ThousandEyes can run synthetic tests that generate IP traffic that imitates user-generated traffic, giving you metrics like response times, page load times, and other key performance indicators before you roll out a new online tool or product. These synthetic tests can run against ThousandEyes global agents, showing you how your application will perform in various regions. And using the platform’s APIs, you can automate these tests whenever updates are pushed into your software repos or network configurations.
Check out this use case put together by Kareem Iskander, Cisco Developer Advocate and DevNet Snack Minute co-host: Automating Test Creation with the ThousandEyes API.
ThousandEyes agents monitor network traffic and performance around the world, from ISPs and cloud providers to on-prem data centers.
ThousandEyes APIs and webhooks can also be integrated into third party applications such as ServiceNow, for end-to-end ITSM integration, alerting, and immediate remediation of issues.
We’ve found it to be a very useful tool for network engineers, DevOps engineers and SREs.
Intersight is a Cloud Operations Platform. It lets you deploy and then control processes in your system of compute and networking infrastructure, from cloud-hosted microservice clusters to on-prem compute servers.
Intersight Workload Optimizer gives you access to adjust, from one interface, the configurations of the services that affect your system’s performance. It integrates with infrastructure provisioning tools like Hashicorp’s Terraform Cloud Business and our own HyperFlex platform for hyperconverged infrastructure.
The product is focused on the physical and virtual machines hosting your processes. In addition to giving you a unified platform to apply the insights provided by AppDynamics and ThousandEyes, it also evens the field between running services in the cloud or on-prem, making it easier to put your processes in the best environment. Or move them as requirements change.
Intersight, like our other tools, can be controlled through its console (“ClickOps”) or programmatically through APIs. Learn more in the Intersight Dev Center.
Intersight Workload Optimizer can effect changes based on input from AppDynamics (and other tools).
As we are all aware, business applications and processes are vast, and it takes different people who have unique expertise to run them all. Traditionally, these people have all had their own sets of tools.
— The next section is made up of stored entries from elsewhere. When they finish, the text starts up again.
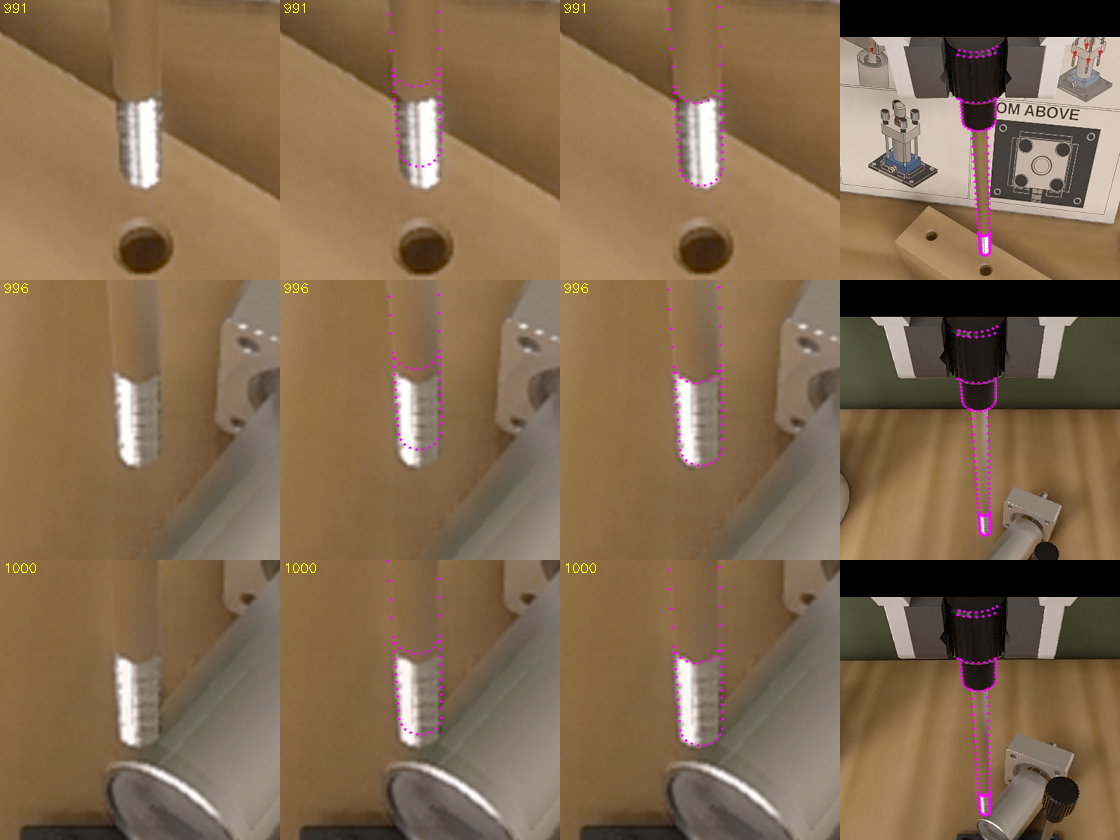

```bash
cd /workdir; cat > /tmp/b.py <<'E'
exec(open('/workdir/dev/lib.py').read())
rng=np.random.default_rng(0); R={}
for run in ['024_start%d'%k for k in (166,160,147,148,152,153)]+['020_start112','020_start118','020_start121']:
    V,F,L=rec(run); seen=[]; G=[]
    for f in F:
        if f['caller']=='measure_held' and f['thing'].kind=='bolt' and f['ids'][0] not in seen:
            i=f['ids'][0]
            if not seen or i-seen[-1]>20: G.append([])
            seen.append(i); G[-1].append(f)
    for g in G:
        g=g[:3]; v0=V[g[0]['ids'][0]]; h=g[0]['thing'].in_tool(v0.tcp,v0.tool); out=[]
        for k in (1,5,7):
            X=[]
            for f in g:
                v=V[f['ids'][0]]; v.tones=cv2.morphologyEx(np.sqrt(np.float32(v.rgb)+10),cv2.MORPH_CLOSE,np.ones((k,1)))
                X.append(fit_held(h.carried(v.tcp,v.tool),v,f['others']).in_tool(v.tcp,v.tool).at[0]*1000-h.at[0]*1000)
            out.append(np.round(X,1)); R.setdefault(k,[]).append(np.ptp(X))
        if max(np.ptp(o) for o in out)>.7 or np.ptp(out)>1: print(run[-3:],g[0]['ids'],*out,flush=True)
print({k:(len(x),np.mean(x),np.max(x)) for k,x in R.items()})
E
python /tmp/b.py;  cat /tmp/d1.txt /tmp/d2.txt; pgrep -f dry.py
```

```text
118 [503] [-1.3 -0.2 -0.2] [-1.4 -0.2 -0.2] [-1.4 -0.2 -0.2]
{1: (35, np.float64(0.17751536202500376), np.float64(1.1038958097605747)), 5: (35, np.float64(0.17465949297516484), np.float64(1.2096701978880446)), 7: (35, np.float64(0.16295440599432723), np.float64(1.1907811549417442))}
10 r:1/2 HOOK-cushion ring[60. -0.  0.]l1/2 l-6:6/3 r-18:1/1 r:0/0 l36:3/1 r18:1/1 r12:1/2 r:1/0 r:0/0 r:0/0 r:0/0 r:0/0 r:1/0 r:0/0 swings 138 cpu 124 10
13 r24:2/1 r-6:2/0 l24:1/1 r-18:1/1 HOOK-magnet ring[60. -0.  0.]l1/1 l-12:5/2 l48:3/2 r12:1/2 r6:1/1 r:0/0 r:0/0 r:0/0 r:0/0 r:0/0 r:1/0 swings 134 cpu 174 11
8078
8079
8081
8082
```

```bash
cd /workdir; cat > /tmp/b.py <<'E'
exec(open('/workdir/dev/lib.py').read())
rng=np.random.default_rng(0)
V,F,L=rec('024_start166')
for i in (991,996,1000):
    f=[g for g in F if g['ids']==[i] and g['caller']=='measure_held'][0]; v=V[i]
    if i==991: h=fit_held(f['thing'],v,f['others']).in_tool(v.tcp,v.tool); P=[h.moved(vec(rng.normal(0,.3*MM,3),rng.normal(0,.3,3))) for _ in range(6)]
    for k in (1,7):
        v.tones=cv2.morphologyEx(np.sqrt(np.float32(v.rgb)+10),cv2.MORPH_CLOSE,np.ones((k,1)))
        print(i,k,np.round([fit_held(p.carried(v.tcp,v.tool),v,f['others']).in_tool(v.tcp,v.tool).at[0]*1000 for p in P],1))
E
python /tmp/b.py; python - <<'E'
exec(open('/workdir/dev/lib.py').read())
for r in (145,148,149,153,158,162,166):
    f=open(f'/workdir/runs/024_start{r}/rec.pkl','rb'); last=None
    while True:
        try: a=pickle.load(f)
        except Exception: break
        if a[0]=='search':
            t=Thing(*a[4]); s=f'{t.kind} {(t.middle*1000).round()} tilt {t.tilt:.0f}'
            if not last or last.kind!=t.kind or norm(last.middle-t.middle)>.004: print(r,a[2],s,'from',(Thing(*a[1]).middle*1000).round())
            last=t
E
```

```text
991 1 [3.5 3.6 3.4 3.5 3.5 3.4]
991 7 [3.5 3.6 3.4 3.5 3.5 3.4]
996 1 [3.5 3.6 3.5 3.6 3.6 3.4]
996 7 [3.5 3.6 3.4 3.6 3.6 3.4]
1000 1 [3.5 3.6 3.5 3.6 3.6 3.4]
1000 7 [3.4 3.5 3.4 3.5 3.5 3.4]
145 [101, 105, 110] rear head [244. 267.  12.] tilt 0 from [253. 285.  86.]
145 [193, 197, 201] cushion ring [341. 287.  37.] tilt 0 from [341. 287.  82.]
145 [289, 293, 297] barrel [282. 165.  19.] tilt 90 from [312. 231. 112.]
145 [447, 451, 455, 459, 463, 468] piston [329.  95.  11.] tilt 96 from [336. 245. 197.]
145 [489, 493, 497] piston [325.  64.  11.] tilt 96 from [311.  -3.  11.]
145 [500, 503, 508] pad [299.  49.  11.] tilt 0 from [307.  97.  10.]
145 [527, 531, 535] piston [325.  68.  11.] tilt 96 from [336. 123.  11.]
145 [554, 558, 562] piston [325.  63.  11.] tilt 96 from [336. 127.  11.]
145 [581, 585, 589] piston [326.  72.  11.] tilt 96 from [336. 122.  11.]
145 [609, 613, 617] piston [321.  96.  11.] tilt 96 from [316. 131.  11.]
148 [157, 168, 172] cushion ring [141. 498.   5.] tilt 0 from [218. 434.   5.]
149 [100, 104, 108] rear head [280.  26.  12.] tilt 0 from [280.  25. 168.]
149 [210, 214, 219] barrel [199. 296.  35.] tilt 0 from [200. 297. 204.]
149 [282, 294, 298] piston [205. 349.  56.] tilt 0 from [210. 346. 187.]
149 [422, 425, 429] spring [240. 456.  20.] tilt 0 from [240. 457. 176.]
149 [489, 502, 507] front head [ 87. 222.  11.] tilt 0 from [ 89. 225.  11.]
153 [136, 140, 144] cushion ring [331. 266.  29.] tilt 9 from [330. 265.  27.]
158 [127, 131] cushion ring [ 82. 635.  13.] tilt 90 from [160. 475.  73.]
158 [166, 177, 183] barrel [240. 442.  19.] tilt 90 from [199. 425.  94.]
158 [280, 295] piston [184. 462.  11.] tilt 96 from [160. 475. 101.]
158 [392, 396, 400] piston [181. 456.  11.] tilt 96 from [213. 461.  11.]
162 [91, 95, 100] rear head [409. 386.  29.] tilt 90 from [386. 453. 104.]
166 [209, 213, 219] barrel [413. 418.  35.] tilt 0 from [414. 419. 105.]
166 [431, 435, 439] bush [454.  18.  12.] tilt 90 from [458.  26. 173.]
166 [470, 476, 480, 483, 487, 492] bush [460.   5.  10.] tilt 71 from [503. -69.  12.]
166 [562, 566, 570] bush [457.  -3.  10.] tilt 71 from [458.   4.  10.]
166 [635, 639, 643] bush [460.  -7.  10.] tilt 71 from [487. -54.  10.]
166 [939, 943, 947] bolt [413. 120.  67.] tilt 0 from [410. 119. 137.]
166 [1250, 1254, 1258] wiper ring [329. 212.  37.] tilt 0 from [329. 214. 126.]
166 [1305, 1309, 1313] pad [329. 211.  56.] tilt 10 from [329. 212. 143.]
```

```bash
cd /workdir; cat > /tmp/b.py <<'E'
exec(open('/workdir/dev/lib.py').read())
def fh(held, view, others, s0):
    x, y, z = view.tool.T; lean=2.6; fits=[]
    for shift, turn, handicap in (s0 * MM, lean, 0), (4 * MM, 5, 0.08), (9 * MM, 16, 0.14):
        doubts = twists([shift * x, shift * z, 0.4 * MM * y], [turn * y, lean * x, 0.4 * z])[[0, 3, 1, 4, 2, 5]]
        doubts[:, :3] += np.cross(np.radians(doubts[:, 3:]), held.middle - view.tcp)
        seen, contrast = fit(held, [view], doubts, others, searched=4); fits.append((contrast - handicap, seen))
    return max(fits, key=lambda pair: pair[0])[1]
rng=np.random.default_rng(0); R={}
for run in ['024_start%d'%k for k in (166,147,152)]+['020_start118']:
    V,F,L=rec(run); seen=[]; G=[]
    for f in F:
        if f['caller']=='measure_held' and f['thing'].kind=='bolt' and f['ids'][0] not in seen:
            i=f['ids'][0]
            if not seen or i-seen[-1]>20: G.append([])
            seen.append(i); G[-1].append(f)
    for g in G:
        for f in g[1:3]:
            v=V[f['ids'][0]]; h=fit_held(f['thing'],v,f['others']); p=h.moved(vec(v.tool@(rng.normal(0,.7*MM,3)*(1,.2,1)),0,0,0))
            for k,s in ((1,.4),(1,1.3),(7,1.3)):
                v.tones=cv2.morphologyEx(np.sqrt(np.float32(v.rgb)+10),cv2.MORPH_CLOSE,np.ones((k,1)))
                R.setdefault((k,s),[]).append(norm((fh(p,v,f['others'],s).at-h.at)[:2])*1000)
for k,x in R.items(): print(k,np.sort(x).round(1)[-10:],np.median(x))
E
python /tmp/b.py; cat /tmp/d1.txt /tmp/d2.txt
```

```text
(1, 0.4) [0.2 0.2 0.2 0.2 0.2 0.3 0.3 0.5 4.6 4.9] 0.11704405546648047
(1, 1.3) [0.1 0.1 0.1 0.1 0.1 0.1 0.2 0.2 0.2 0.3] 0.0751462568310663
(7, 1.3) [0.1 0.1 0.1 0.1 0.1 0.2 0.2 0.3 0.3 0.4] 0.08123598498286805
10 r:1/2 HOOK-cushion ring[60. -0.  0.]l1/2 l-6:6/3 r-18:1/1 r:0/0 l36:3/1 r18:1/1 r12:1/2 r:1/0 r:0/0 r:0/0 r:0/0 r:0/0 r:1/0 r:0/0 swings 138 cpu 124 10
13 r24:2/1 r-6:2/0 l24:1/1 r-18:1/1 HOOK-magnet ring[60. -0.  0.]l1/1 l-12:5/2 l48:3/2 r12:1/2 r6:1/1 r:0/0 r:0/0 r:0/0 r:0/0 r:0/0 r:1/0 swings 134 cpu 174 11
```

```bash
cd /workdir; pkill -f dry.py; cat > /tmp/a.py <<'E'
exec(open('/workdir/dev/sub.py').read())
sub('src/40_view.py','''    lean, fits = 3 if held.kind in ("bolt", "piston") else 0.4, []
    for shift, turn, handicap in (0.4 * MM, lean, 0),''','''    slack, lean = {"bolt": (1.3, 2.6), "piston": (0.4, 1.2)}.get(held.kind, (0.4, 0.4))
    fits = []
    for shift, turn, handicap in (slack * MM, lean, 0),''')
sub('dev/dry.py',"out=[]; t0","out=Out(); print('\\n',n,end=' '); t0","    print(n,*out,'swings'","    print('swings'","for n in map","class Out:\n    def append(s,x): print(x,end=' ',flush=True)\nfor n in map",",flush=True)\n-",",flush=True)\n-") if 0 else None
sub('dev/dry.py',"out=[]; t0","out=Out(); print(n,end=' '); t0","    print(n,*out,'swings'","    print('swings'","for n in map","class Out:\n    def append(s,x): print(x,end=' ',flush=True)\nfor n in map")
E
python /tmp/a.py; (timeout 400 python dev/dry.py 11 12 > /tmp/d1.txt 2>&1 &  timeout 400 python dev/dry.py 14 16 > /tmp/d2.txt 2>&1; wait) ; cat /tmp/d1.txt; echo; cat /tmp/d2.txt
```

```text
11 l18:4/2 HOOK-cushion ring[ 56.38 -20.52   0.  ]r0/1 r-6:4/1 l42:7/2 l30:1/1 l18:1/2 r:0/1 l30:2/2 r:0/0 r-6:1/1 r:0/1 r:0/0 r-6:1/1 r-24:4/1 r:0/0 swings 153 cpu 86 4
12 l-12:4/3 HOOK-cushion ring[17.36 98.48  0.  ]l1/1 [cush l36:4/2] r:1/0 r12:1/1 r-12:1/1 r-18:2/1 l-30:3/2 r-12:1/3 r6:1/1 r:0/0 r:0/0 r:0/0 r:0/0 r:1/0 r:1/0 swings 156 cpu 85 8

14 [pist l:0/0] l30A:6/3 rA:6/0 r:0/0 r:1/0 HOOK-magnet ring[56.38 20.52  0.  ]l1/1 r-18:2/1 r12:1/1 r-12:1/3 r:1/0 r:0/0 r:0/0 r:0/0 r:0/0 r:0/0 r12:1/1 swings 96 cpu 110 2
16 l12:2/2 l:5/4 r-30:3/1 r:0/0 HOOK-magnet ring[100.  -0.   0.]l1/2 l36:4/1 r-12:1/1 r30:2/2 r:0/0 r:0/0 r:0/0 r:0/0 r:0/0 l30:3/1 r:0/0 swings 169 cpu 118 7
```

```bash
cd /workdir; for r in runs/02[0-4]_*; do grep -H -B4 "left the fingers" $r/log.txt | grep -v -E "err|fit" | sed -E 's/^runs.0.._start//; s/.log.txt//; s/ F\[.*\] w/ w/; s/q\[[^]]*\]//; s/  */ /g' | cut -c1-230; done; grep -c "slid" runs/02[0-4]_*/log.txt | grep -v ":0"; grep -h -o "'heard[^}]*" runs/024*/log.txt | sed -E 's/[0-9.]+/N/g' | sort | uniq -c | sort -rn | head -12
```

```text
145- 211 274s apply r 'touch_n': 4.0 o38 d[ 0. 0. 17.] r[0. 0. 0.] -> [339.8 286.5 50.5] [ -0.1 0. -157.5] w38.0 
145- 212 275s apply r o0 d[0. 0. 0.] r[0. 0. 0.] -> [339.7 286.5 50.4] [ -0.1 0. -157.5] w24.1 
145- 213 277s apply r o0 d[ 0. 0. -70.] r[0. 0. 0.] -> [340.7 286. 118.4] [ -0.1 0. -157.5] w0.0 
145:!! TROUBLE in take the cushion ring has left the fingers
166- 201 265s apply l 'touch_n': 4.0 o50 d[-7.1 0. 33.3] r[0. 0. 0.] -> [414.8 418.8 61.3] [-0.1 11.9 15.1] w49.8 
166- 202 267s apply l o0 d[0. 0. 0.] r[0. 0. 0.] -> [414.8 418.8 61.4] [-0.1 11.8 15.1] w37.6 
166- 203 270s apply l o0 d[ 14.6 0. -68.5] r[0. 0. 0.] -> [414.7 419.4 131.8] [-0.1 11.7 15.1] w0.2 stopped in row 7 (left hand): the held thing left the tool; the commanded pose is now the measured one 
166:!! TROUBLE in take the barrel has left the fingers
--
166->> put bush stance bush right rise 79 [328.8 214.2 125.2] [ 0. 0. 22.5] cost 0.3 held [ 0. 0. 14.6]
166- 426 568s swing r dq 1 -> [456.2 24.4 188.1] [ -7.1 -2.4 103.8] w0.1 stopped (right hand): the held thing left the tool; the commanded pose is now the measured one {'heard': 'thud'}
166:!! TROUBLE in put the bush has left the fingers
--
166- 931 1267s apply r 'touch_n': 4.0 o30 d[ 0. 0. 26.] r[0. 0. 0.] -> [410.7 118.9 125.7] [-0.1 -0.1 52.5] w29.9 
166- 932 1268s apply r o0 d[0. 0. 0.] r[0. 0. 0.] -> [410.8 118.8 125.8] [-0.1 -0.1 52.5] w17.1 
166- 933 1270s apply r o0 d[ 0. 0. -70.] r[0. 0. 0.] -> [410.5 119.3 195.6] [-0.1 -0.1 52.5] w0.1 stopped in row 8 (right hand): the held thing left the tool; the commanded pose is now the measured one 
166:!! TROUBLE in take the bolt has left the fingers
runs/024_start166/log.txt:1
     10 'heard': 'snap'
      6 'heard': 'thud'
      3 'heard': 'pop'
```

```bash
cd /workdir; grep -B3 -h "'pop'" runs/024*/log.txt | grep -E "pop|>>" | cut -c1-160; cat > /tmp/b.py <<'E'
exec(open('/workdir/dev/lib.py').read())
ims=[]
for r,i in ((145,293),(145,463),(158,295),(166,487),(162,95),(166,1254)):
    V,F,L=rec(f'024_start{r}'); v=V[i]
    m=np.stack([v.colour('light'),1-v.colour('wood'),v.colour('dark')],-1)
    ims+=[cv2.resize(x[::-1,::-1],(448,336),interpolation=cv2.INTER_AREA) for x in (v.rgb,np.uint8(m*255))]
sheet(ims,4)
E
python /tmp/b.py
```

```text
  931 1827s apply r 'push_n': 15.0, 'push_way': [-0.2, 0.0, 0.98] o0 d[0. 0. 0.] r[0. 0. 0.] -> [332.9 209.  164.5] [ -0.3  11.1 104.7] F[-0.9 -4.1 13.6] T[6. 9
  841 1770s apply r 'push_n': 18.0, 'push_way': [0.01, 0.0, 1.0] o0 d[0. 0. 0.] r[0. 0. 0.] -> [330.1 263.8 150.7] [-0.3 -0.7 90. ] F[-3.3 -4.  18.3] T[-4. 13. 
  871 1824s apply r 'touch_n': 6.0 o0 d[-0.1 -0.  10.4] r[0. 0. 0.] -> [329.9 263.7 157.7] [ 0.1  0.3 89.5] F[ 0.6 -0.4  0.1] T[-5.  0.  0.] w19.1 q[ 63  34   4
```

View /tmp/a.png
Full-Stack Observability shares a vision with DevOps: That the boundaries between teams will grow more porous. With FSO, we add the concept that you will be able to collaborate based on an accepted ground truth of what’s happening in the system overall, so it will be faster to determine which specialty should be called on when something needs to be improved.
With the tools discussed here – AppDynamics for correlating user experience to the business, ThousandEyes for understanding the impact of the network itself, and Intersight for connecting those insights deep into infrastructure – we can both observe and control the full stack of a technological business process.